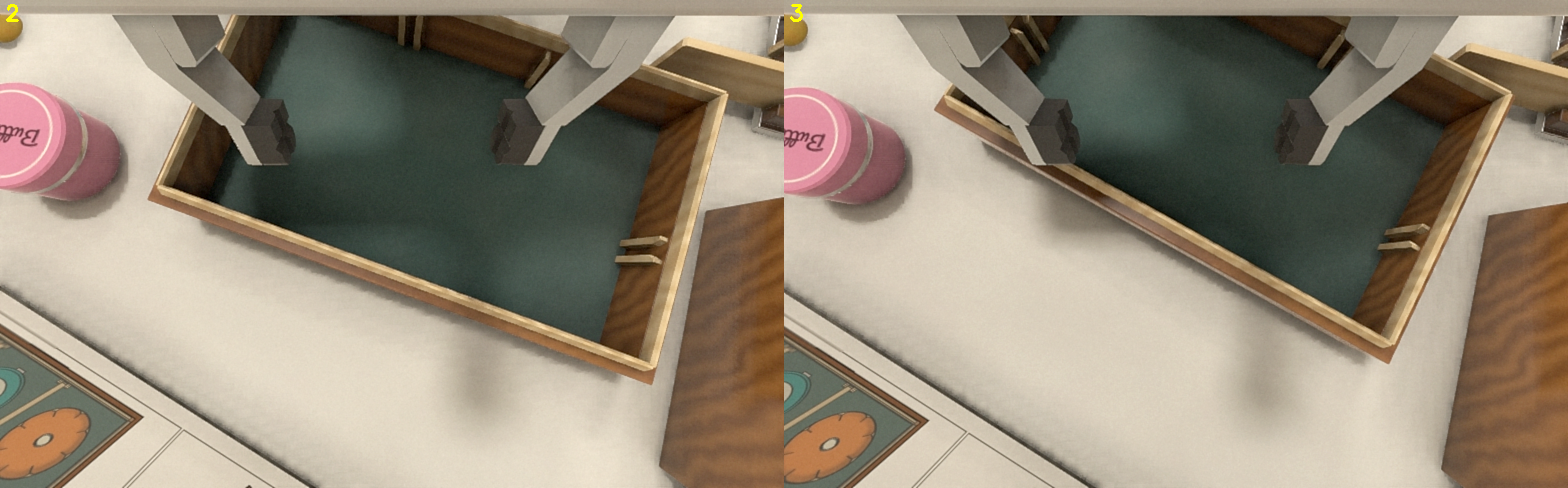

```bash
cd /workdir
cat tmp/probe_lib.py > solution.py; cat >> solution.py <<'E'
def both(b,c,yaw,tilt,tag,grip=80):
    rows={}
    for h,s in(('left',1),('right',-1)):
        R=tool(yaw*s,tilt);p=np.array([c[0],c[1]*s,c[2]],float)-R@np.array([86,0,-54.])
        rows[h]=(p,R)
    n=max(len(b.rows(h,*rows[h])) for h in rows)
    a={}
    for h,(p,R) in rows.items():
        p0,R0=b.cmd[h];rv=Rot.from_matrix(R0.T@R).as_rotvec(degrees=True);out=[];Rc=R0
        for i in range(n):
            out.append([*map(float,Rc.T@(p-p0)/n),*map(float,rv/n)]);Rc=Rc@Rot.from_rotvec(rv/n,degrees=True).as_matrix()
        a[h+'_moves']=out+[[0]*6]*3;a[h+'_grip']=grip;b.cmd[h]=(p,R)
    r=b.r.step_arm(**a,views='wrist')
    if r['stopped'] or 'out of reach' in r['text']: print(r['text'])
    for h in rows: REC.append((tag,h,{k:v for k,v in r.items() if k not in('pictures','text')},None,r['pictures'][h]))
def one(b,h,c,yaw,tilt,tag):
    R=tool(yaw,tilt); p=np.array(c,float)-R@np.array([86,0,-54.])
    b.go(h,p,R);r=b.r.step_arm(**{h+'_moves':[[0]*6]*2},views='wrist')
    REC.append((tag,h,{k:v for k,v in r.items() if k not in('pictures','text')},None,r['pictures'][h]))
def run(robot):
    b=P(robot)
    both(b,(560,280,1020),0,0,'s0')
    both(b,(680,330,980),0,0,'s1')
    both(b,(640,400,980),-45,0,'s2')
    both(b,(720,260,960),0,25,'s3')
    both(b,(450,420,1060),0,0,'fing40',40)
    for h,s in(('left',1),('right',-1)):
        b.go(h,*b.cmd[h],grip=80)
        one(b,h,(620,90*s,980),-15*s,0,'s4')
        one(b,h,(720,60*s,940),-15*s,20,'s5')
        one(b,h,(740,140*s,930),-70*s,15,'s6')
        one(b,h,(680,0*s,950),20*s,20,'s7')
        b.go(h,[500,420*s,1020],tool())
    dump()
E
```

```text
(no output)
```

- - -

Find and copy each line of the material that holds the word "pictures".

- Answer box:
    for h in rows: REC.append((tag,h,{k:v for k,v in r.items() if k not in('pictures','text')},None,r['pictures'][h]))
    REC.append((tag,h,{k:v for k,v in r.items() if k not in('pictures','text')},None,r['pictures'][h]))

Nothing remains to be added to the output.